Et voilà, c’est ça le fond du problème. J’ai honte parce que nous tous, directement ou indirectement, participons à cet esclavagisme. Et je pense à la grève des battu, d’Aminata Sow Fall. Vous voulez vraiment savoir ? La mendicité ne sera jamais éradiquée dans ce pays, car ceux qui doivent pouvoir régler ce problème ont besoin de ces mendiants. Il faudrait qu’on procède à une réinitialisation des esprits, ou attendre 2 générations, en préparant la transition dès maintenant.

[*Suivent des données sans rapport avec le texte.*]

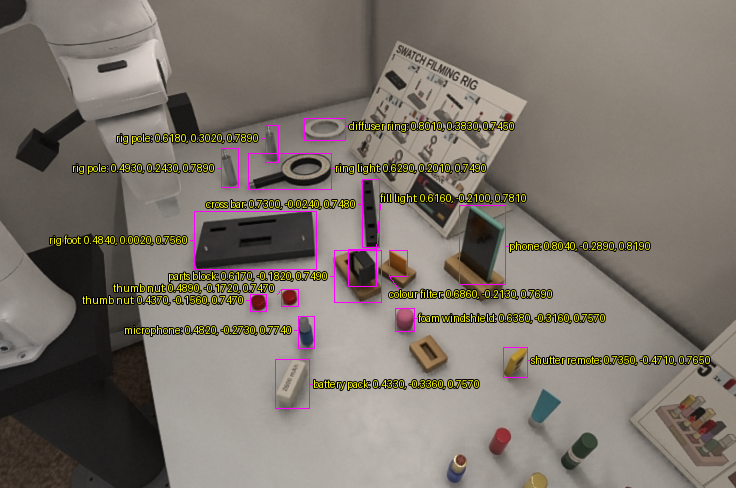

On pourrait aussi avoir la chance d’avoir un dirigeant pragmatique, qui ne serait là que pour le peuple, et qui déciderait, d’en finir une bonne fois pour toute, malgré toutes les conséquences que cela pourrait engendrer.
J’ai honte, parce que tout simplement, je trouve honteux le fait de fermer les yeux, alors qu’on se trouve dans une position dans laquelle on est capable de changer les choses, mais qu’on ne le fait pas, pour ses propres intérêts, ou parce qu’on subit une certaine pression .
Et la pression de Dieu ? On l’oublie ? Ou peut-être, on ne la sent pas vraiment, car je suppose qu’il n’est pas donné à tout le monde de la sentir…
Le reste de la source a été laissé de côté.